La risa de la prisionera retumbó por las paredes de palacio, después de escuchar lo que le preguntaba el imponente Rey macedonio desde su trono.

— Solo he defendido mi casa, mi dignidad y la vida de mis hijos — Contestó la mujer de Tebas, posando sus oscuros ojos sobre los del Rey.

Éste se irguió sobre el trono y la miró con interés. Aquella mujer rezumaba bravura.

— Responde — Continuó, elevando la voz para hacer notar su autoridad — ¿Reconoces haber asesinado a uno de mis soldados?

La mujer miró al suelo, y luego hacia uno de los laterales de la sala, desde donde la observaban sus cuatro hijos. Después, volvió a fijar sus ojos oscuros, que se tornaron estrechos y afilados como espadas, en su interlocutor.

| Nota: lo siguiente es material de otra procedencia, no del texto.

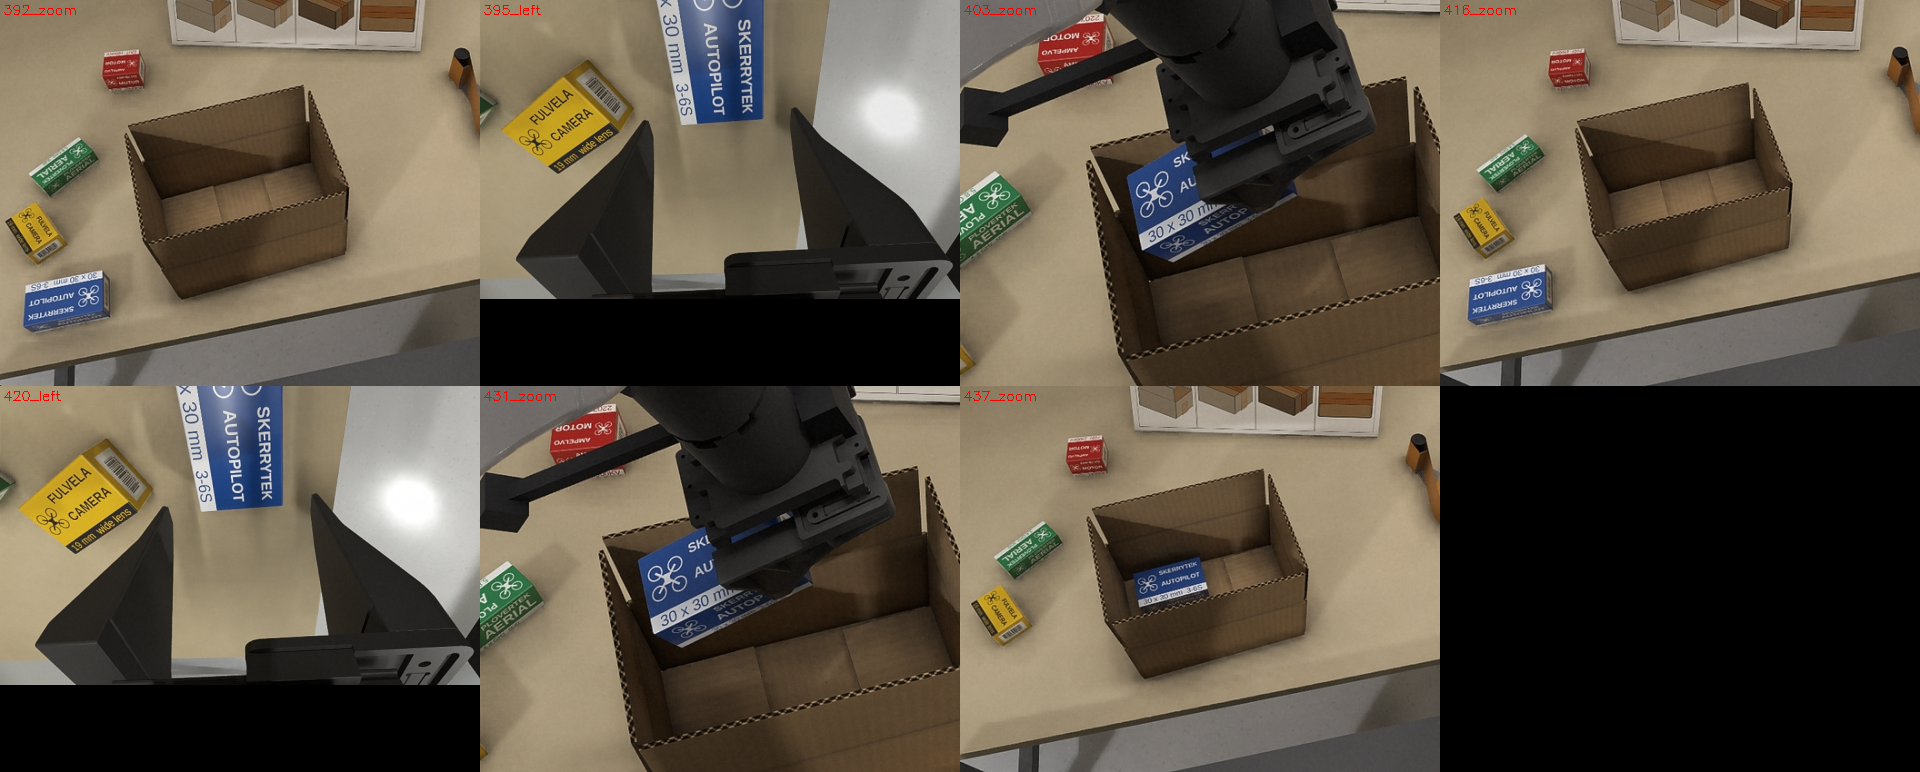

Estaba claro que tenía miedo de la suerte que correrían sus vástagos, no de él.

Su cabello se encontraba desordenado y la piel que dejaba entrever su toga estaba cubierta de lesiones que iban desde un color negruzco a violáceo. Hacía un verdadero esfuerzo por mantener abierto uno de sus ojos, tan hinchado e inflamado que expulsaba gran cantidad de lágrimas sin control.

Los sirvientes de palacio la habían aseado, pero hasta un ciego podía adivinar la clase de tortura a la que había sido sometida.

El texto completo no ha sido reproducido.